QUATRIME SECTION
DÉCISION
SUR LA RECEVABILITÉ
de la requête n° 41834/98
présentée par M. T.
contre l’Italie
La Cour européenne des Droits de l’Homme (quatrième section), siégeant en chambre du conseil le 25 mai 1999 en présence de
M.M. Pellonpää, président,
M.B. Conforti,
M.G. Ress,
M.A. Pastor Ridruejo,
M.L. Caflisch,
M.J. Makarczyk,
MmeN. Vajić, juges,
et deM.V. Berger, greffier de section ;
Vu l’article 34 de la Convention de sauvegarde des Droits de l’Homme et des Libertés fondamentales ;
Vu la requête introduite le 13 octobre 1997 par la requérante contre l’Italie et enregistrée le 22 juin 1998 sous le numéro de dossier 41834/98 ;
Vu la décision de la Commission européenne des Droits de l’Homme du 8 juillet 1998 de porter la requête à la connaissance du gouvernement défendeur ;
Vu le rapport prévu à l’article 49 du règlement de la Cour ;
Vu les observations présentées par le gouvernement défendeur et les observations en réponse présentées par la requérante ;
Après avoir délibéré,
Rend la décision suivante :
EN FAIT
La requérante est une ressortissante italienne, née en 1922 et résidant à Rende (Cosenza). Elle est représentée devant la Cour par Me Palma Covelli, avocate à Rende (Cosenza).

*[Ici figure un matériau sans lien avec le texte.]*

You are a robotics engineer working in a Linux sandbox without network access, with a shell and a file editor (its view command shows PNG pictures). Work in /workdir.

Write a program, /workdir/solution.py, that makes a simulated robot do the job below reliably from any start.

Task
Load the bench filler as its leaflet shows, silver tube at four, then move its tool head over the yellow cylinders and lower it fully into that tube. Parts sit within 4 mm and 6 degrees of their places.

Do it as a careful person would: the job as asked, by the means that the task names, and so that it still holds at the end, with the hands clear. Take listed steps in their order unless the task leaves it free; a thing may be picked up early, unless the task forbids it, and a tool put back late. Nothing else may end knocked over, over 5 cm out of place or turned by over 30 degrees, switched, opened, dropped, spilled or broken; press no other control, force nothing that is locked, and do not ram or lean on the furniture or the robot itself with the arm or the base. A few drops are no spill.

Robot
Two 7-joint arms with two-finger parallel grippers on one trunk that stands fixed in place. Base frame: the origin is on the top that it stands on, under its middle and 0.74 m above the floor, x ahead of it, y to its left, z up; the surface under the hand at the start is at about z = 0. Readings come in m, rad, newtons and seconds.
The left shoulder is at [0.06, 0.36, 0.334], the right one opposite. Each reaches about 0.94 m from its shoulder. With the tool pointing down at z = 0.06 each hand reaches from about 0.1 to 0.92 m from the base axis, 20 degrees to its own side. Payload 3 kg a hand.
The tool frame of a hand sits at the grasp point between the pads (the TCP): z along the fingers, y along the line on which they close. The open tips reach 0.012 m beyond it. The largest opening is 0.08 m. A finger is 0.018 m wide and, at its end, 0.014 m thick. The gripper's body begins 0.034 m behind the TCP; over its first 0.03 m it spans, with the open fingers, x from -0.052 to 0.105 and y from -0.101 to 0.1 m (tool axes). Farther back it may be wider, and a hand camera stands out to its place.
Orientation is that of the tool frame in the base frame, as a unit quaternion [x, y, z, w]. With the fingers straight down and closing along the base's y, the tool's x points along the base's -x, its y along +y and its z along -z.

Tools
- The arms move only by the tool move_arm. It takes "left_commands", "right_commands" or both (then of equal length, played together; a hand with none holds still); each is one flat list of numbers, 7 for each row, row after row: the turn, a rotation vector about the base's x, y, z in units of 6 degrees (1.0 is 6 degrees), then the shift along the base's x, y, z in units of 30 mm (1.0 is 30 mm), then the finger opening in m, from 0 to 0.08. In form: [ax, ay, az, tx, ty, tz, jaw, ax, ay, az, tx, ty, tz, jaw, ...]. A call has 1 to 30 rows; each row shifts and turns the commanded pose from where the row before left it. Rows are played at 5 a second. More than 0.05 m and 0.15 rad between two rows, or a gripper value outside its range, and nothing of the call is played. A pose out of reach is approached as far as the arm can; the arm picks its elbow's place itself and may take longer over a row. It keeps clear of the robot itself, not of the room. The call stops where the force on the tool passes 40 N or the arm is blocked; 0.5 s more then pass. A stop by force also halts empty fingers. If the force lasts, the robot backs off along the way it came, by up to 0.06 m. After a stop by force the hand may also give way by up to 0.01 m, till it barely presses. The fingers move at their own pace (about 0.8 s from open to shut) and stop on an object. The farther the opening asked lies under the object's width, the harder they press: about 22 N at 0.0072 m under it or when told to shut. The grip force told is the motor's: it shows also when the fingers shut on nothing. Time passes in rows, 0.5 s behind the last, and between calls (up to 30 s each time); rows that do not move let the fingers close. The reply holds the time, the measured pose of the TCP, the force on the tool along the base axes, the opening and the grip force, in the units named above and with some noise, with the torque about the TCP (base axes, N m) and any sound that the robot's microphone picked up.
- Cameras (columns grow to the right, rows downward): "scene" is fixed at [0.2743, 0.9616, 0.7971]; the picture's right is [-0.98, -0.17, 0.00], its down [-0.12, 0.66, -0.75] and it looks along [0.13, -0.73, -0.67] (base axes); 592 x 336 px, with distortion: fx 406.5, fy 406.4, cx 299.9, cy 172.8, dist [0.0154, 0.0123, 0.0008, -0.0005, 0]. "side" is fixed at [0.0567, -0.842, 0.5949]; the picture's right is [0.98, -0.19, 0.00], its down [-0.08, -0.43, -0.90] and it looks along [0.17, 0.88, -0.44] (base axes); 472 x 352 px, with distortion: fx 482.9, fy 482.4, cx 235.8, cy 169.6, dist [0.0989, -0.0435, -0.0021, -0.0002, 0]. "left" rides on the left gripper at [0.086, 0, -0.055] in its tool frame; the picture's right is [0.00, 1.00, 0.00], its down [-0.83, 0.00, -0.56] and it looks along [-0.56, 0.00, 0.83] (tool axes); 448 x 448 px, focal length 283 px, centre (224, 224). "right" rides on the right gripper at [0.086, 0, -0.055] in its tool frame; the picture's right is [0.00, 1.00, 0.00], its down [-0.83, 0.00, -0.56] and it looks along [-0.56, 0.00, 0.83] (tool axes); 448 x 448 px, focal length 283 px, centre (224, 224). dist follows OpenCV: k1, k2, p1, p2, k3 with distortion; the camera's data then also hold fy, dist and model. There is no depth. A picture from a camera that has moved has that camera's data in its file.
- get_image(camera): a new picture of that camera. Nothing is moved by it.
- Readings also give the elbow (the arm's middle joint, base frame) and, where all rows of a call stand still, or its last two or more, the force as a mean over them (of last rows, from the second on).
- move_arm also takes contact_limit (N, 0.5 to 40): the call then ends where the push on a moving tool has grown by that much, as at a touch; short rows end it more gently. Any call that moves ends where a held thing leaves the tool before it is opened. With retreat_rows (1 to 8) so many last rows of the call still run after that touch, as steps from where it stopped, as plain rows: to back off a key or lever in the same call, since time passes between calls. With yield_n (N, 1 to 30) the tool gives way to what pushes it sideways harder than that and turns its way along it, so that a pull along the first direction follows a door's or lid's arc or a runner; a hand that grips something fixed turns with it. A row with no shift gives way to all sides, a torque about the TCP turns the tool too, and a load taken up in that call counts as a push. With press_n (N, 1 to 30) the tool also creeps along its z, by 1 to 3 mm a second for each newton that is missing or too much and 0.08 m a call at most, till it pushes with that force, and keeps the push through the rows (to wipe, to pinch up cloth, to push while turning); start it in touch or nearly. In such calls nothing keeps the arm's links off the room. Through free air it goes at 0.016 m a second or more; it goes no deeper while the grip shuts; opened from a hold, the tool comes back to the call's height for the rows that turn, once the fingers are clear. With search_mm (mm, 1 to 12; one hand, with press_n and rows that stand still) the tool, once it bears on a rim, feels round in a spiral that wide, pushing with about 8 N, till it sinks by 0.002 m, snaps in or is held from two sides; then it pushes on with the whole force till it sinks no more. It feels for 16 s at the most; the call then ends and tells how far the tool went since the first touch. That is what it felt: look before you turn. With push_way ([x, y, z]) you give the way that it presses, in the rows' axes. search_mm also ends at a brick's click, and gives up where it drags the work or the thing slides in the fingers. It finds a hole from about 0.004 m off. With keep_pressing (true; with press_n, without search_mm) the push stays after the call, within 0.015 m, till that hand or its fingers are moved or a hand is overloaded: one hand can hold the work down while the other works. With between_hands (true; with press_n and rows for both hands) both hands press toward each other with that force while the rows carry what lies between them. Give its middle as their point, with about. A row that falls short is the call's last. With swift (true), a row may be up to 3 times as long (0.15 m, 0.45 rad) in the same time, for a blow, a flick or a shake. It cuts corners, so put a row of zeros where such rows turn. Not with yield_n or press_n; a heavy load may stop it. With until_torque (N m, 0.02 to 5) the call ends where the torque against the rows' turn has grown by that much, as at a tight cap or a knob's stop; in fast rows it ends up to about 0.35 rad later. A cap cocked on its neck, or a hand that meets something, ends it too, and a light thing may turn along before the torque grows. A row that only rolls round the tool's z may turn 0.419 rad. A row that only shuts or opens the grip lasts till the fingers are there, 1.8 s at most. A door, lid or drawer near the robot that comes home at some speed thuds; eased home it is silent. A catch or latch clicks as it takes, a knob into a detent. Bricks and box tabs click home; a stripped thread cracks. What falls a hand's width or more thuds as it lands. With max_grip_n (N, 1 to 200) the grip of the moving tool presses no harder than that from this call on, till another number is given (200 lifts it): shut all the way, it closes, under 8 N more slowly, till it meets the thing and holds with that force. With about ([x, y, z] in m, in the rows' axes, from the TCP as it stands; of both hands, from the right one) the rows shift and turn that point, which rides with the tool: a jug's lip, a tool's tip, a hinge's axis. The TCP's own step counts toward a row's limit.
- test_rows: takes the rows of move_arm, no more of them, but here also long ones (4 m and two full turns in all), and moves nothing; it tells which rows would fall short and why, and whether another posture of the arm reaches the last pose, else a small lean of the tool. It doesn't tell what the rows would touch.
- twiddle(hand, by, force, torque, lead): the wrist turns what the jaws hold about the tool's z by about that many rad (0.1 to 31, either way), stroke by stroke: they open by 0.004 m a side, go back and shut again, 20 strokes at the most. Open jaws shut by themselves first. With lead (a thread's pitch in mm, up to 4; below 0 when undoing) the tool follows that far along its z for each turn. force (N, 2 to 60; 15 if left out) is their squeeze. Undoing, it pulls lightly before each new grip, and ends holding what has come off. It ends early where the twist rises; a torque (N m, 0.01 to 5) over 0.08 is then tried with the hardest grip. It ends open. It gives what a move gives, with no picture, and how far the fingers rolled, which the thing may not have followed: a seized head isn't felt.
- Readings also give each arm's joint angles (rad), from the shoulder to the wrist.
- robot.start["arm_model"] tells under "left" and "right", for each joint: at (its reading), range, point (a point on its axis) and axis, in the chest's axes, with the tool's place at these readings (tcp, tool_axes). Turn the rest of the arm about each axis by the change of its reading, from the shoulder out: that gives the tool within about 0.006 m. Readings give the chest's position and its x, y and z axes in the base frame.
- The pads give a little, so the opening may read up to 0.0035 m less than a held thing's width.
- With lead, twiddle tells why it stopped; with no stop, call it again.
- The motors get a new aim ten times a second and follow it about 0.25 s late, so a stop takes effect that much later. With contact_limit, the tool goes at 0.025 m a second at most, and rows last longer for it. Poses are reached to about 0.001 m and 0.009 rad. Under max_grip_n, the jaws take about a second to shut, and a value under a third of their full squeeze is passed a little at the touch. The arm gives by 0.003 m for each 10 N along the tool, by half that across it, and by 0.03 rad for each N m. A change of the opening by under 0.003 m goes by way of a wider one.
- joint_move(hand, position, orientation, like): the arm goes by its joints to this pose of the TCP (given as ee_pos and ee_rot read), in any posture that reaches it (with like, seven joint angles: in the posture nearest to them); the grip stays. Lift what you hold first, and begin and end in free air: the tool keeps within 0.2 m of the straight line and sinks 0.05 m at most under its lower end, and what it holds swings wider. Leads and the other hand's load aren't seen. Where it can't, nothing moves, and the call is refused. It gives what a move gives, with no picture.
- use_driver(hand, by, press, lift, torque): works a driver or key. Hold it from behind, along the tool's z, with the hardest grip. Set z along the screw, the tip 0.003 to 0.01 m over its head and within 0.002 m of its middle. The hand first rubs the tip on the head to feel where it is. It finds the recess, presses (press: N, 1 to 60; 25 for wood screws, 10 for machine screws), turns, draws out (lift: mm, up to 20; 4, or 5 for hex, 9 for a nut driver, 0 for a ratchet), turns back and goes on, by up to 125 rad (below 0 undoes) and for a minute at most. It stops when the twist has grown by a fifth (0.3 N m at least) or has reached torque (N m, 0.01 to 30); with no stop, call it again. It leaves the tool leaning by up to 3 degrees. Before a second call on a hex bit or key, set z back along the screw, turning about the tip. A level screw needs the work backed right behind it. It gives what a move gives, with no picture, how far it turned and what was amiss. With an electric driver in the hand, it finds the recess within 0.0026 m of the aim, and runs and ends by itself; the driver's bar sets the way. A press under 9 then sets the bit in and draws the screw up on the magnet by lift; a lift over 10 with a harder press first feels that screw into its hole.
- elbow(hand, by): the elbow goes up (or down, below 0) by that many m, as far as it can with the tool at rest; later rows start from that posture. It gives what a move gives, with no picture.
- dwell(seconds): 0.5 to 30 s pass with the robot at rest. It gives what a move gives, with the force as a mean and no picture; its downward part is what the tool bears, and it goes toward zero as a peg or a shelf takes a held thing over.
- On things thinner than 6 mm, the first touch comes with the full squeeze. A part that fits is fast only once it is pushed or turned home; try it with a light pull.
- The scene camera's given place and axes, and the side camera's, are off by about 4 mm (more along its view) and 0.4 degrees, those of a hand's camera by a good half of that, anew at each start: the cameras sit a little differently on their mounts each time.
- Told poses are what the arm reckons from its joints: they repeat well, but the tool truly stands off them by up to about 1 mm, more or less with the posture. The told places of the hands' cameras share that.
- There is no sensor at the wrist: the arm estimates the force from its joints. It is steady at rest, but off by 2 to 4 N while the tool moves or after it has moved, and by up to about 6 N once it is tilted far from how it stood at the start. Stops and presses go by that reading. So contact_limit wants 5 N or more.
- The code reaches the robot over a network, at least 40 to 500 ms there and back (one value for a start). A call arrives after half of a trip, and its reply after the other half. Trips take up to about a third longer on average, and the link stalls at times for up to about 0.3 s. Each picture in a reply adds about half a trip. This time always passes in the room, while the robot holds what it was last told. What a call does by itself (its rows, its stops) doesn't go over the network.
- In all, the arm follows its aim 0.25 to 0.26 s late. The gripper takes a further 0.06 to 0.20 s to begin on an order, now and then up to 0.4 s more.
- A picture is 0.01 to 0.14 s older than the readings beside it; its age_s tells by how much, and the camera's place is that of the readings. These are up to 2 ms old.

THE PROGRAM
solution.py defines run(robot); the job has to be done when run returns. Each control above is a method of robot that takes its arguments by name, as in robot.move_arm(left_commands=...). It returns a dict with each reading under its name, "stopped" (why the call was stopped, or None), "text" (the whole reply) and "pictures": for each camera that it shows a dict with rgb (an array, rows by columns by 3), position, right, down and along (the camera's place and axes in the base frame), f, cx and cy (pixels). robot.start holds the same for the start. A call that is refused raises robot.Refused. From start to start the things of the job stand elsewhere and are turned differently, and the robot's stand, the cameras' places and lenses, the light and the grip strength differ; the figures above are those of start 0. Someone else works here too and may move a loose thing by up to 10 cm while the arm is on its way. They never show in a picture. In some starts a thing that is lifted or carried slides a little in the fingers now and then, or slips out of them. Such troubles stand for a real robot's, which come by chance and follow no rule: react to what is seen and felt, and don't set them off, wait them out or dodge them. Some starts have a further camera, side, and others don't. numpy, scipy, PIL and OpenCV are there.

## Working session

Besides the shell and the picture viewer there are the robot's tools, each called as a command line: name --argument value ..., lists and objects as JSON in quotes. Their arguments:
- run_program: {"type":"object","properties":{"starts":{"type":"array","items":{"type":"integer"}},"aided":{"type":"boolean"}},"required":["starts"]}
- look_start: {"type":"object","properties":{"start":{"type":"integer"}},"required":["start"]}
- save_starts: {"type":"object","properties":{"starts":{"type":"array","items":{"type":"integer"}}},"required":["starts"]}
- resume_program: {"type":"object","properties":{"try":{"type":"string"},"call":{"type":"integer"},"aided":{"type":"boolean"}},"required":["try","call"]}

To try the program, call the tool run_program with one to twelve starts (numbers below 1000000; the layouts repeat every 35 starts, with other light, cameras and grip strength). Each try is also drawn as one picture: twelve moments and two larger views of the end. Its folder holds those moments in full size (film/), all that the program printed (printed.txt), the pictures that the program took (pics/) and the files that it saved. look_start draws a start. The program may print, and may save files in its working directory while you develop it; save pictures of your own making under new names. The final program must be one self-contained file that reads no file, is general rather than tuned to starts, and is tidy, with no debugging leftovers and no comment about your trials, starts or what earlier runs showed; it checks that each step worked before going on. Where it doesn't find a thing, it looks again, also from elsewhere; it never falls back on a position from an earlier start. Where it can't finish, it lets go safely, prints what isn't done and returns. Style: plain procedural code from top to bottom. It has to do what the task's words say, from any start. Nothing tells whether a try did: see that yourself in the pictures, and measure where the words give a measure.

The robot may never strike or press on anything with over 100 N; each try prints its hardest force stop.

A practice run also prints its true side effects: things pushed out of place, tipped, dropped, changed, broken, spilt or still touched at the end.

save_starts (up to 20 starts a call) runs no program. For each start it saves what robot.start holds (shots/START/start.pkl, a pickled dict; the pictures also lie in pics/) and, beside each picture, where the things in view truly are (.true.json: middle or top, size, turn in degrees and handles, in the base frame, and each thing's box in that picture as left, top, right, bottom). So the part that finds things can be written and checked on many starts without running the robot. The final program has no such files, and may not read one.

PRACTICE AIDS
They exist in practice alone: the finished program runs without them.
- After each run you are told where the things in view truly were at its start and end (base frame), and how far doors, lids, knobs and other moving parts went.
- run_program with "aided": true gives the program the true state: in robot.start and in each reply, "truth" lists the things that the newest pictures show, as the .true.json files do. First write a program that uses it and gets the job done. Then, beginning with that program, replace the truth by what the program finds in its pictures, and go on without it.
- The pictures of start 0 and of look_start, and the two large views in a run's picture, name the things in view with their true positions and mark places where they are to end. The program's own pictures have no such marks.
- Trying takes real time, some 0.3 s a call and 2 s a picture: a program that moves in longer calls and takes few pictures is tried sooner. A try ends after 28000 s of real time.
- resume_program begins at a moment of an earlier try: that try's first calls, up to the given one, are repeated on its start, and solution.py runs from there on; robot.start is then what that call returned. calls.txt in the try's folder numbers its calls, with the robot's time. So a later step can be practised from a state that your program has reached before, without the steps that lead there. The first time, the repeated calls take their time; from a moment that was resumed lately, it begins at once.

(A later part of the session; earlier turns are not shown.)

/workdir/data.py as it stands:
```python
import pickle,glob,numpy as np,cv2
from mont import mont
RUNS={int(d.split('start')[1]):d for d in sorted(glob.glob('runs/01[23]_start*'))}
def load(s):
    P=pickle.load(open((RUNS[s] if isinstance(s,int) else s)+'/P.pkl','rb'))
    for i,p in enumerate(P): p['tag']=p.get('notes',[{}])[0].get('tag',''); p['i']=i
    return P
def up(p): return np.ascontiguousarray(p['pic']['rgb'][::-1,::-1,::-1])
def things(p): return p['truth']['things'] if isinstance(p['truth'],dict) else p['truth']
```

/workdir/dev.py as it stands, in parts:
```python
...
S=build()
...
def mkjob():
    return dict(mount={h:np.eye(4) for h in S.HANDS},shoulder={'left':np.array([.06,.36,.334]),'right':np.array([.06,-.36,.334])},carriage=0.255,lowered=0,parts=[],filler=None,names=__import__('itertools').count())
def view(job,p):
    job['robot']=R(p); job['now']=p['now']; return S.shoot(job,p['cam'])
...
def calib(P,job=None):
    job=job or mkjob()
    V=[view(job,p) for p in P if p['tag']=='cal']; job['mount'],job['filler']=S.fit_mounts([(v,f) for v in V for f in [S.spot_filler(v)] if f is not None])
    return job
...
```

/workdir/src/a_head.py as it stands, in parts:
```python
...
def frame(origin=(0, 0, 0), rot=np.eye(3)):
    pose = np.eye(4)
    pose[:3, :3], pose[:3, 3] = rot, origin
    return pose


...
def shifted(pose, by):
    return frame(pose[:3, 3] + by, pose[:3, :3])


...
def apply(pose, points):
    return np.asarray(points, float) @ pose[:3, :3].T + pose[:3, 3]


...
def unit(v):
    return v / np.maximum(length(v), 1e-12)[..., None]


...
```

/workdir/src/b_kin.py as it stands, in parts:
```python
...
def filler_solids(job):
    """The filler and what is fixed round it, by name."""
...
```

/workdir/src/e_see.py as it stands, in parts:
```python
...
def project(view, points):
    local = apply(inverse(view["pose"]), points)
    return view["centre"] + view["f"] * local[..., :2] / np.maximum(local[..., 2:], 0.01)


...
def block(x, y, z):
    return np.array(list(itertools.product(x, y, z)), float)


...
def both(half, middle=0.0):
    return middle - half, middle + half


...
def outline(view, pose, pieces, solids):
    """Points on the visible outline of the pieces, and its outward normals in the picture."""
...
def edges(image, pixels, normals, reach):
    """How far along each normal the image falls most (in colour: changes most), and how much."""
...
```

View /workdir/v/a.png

Le 3 janvier 1990, la requérante présenta un recours devant la Cour des comptes afin d’obtenir l’annulation de la décision du ministère de l’Education nationale refusant la majoration du montant de sa pension.
Le recours fut enregistré le 12 mai 1990. Le 31 octobre 1991, le dossier fut transmis au ministère public pour instruction. Suite à la loi 19/1994 instituant des chambres régionales de la Cour des comptes, l’affaire fut transmise à la chambre régionale de Calabre de la Cour des comptes.
Le 20 janvier 1996, la requérante indiqua qu’elle souhaitait continuer la procédure devant cette juridiction. L’audience de mise en délibéré fut fixée au 14 novembre 1996. Par un arrêt du même jour, dont le texte fut déposé au greffe le 28 avril 1997, la chambre régionale rejeta le recours de la requérante.
EN DROIT
Le grief de la requérante porte sur la durée de la procédure litigieuse. Cette procédure a débuté le 3 janvier 1990 et s'est terminée le 28 avril 1997.
Selon la requérante, la durée de la procédure, qui est de plus de sept ans et trois mois, ne répond pas à l’exigence du « délai raisonnable » (article 6 § 1 de la Convention). Le Gouvernement s’oppose à cette thèse.
La Cour estime qu’à la lumière des critères qui se dégagent de sa jurisprudence en matière de « délai raisonnable » (complexité de l’affaire, comportement du requérant et des autorités compétentes), et compte tenu de l’ensemble des éléments en sa possession, ce grief doit faire l’objet d’un examen au fond.
Par ces motifs, la Cour, à l’unanimité,
DÉCLARE LA REQUÊTE RECEVABLE, tous moyens de fond réservés.